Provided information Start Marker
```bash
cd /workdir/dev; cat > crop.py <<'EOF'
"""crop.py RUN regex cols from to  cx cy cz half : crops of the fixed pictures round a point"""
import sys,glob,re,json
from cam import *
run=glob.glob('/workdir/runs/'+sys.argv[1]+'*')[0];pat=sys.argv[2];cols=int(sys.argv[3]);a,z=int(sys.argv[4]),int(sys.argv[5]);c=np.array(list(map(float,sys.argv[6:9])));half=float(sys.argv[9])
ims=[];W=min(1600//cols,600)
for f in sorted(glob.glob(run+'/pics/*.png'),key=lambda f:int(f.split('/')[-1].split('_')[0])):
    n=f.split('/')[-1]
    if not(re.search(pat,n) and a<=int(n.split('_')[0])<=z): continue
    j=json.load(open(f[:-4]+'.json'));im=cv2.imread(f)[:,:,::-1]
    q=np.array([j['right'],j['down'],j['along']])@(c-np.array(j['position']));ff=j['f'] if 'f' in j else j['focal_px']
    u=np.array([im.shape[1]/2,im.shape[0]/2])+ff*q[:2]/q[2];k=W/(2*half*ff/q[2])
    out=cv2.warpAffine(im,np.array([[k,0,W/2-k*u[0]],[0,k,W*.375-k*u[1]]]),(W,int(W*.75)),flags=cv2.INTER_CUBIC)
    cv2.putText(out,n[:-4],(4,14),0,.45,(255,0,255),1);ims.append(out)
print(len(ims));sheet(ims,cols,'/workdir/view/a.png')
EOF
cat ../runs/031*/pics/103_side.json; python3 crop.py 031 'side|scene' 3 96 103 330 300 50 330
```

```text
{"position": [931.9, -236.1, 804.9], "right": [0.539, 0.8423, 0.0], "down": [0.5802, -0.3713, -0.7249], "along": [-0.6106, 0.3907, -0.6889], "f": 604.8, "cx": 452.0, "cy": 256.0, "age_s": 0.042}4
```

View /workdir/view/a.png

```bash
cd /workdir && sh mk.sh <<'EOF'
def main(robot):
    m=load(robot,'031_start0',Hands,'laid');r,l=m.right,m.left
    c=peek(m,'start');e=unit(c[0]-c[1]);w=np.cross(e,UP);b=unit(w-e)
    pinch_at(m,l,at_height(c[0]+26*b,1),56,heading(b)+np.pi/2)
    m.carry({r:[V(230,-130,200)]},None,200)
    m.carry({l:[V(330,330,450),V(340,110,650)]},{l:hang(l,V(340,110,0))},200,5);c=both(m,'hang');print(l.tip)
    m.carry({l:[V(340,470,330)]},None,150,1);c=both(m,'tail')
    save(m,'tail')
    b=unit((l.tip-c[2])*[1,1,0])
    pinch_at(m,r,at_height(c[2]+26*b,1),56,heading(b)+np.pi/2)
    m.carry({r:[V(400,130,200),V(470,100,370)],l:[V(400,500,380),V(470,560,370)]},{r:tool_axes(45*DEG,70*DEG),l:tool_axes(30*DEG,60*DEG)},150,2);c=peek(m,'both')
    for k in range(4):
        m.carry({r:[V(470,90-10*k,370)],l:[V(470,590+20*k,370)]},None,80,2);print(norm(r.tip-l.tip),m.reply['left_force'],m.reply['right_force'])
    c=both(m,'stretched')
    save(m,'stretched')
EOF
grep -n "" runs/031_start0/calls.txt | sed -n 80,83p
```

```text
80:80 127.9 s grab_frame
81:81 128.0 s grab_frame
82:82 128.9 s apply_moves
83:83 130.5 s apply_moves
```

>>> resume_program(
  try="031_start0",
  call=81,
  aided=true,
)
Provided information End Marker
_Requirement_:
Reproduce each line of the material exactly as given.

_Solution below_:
```bash
cd /workdir/dev; cat > crop.py <<'EOF'
"""crop.py RUN regex cols from to  cx cy cz half : crops of the fixed pictures round a point"""
import sys,glob,re,json
from cam import *
run=glob.glob('/workdir/runs/'+sys.argv[1]+'*')[0];pat=sys.argv[2];cols=int(sys.argv[3]);a,z=int(sys.argv[4]),int(sys.argv[5]);c=np.array(list(map(float,sys.argv[6:9])));half=float(sys.argv[9])
ims=[];W=min(1600//cols,600)
for f in sorted(glob.glob(run+'/pics/*.png'),key=lambda f:int(f.split('/')[-1].split('_')[0])):
    n=f.split('/')[-1]
    if not(re.search(pat,n) and a<=int(n.split('_')[0])<=z): continue
    j=json.load(open(f[:-4]+'.json'));im=cv2.imread(f)[:,:,::-1]
    q=np.array([j['right'],j['down'],j['along']])@(c-np.array(j['position']));ff=j['f'] if 'f' in j else j['focal_px']
    u=np.array([im.shape[1]/2,im.shape[0]/2])+ff*q[:2]/q[2];k=W/(2*half*ff/q[2])
    out=cv2.warpAffine(im,np.array([[k,0,W/2-k*u[0]],[0,k,W*.375-k*u[1]]]),(W,int(W*.75)),flags=cv2.INTER_CUBIC)
    cv2.putText(out,n[:-4],(4,14),0,.45,(255,0,255),1);ims.append(out)
print(len(ims));sheet(ims,cols,'/workdir/view/a.png')
EOF
cat ../runs/031*/pics/103_side.json; python3 crop.py 031 'side|scene' 3 96 103 330 300 50 330
```

```text
{"position": [931.9, -236.1, 804.9], "right": [0.539, 0.8423, 0.0], "down": [0.5802, -0.3713, -0.7249], "along": [-0.6106, 0.3907, -0.6889], "f": 604.8, "cx": 452.0, "cy": 256.0, "age_s": 0.042}4
```

View /workdir/view/a.png

```bash
cd /workdir && sh mk.sh <<'EOF'
def main(robot):
    m=load(robot,'031_start0',Hands,'laid');r,l=m.right,m.left
    c=peek(m,'start');e=unit(c[0]-c[1]);w=np.cross(e,UP);b=unit(w-e)
    pinch_at(m,l,at_height(c[0]+26*b,1),56,heading(b)+np.pi/2)
    m.carry({r:[V(230,-130,200)]},None,200)
    m.carry({l:[V(330,330,450),V(340,110,650)]},{l:hang(l,V(340,110,0))},200,5);c=both(m,'hang');print(l.tip)
    m.carry({l:[V(340,470,330)]},None,150,1);c=both(m,'tail')
    save(m,'tail')
    b=unit((l.tip-c[2])*[1,1,0])
    pinch_at(m,r,at_height(c[2]+26*b,1),56,heading(b)+np.pi/2)
    m.carry({r:[V(400,130,200),V(470,100,370)],l:[V(400,500,380),V(470,560,370)]},{r:tool_axes(45*DEG,70*DEG),l:tool_axes(30*DEG,60*DEG)},150,2);c=peek(m,'both')
    for k in range(4):
        m.carry({r:[V(470,90-10*k,370)],l:[V(470,590+20*k,370)]},None,80,2);print(norm(r.tip-l.tip),m.reply['left_force'],m.reply['right_force'])
    c=both(m,'stretched')
    save(m,'stretched')
EOF
grep -n "" runs/031_start0/calls.txt | sed -n 80,83p
```

```text
80:80 127.9 s grab_frame
81:81 128.0 s grab_frame
82:82 128.9 s apply_moves
83:83 130.5 s apply_moves
```

>>> resume_program(
  try="031_start0",
  call=81,
  aided=true,
)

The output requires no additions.